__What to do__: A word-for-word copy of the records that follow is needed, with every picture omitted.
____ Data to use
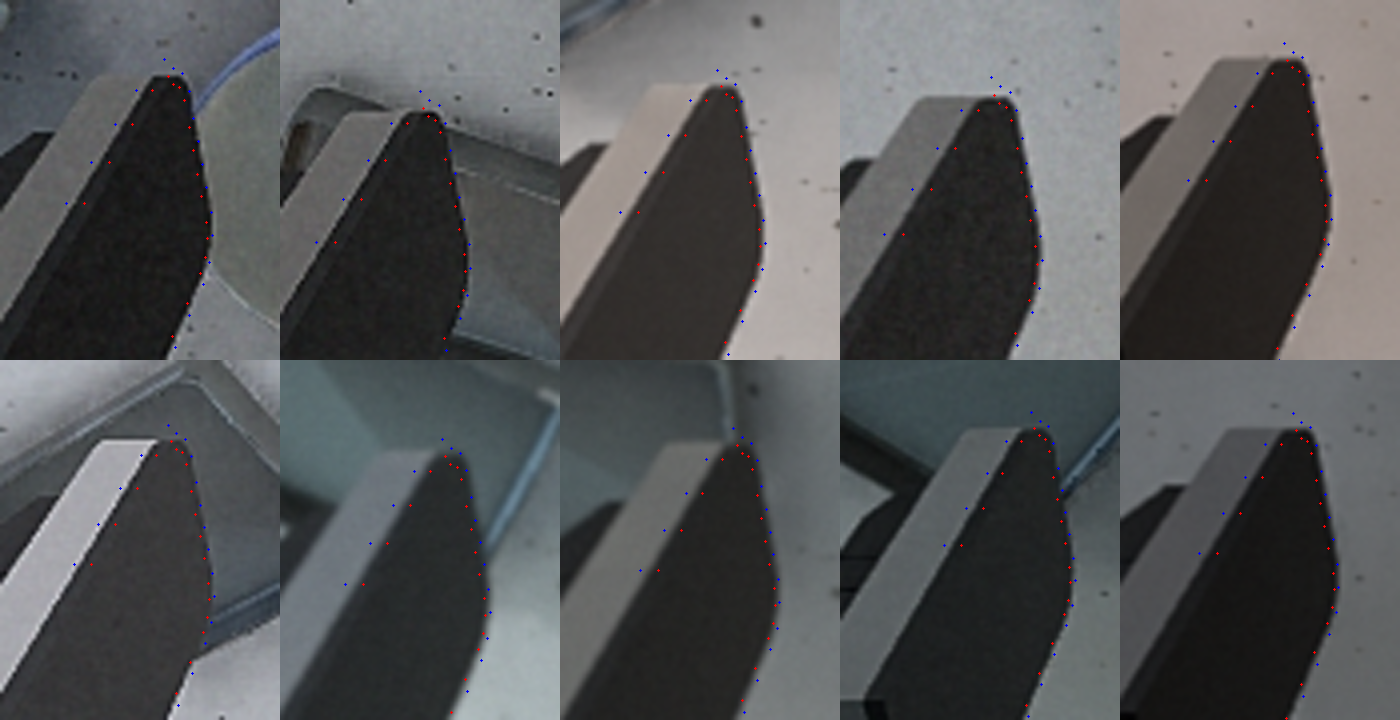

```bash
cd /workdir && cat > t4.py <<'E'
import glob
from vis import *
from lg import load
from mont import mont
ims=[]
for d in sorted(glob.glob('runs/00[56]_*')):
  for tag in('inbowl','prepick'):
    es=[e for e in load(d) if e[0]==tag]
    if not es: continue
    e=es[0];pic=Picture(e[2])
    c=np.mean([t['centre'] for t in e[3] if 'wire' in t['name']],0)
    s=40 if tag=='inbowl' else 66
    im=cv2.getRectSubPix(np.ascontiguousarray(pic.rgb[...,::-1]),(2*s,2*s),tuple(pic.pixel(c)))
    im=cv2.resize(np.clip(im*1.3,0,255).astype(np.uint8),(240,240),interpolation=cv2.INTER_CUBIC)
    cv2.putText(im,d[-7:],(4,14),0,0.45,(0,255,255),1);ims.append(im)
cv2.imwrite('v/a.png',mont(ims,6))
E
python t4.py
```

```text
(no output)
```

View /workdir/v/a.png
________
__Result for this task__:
```bash
cd /workdir && cat > t4.py <<'E'
import glob
from vis import *
from lg import load
from mont import mont
ims=[]
for d in sorted(glob.glob('runs/00[56]_*')):
  for tag in('inbowl','prepick'):
    es=[e for e in load(d) if e[0]==tag]
    if not es: continue
    e=es[0];pic=Picture(e[2])
    c=np.mean([t['centre'] for t in e[3] if 'wire' in t['name']],0)
    s=40 if tag=='inbowl' else 66
    im=cv2.getRectSubPix(np.ascontiguousarray(pic.rgb[...,::-1]),(2*s,2*s),tuple(pic.pixel(c)))
    im=cv2.resize(np.clip(im*1.3,0,255).astype(np.uint8),(240,240),interpolation=cv2.INTER_CUBIC)
    cv2.putText(im,d[-7:],(4,14),0,0.45,(0,255,255),1);ims.append(im)
cv2.imwrite('v/a.png',mont(ims,6))
E
python t4.py
```

```text
(no output)
```

View /workdir/v/a.png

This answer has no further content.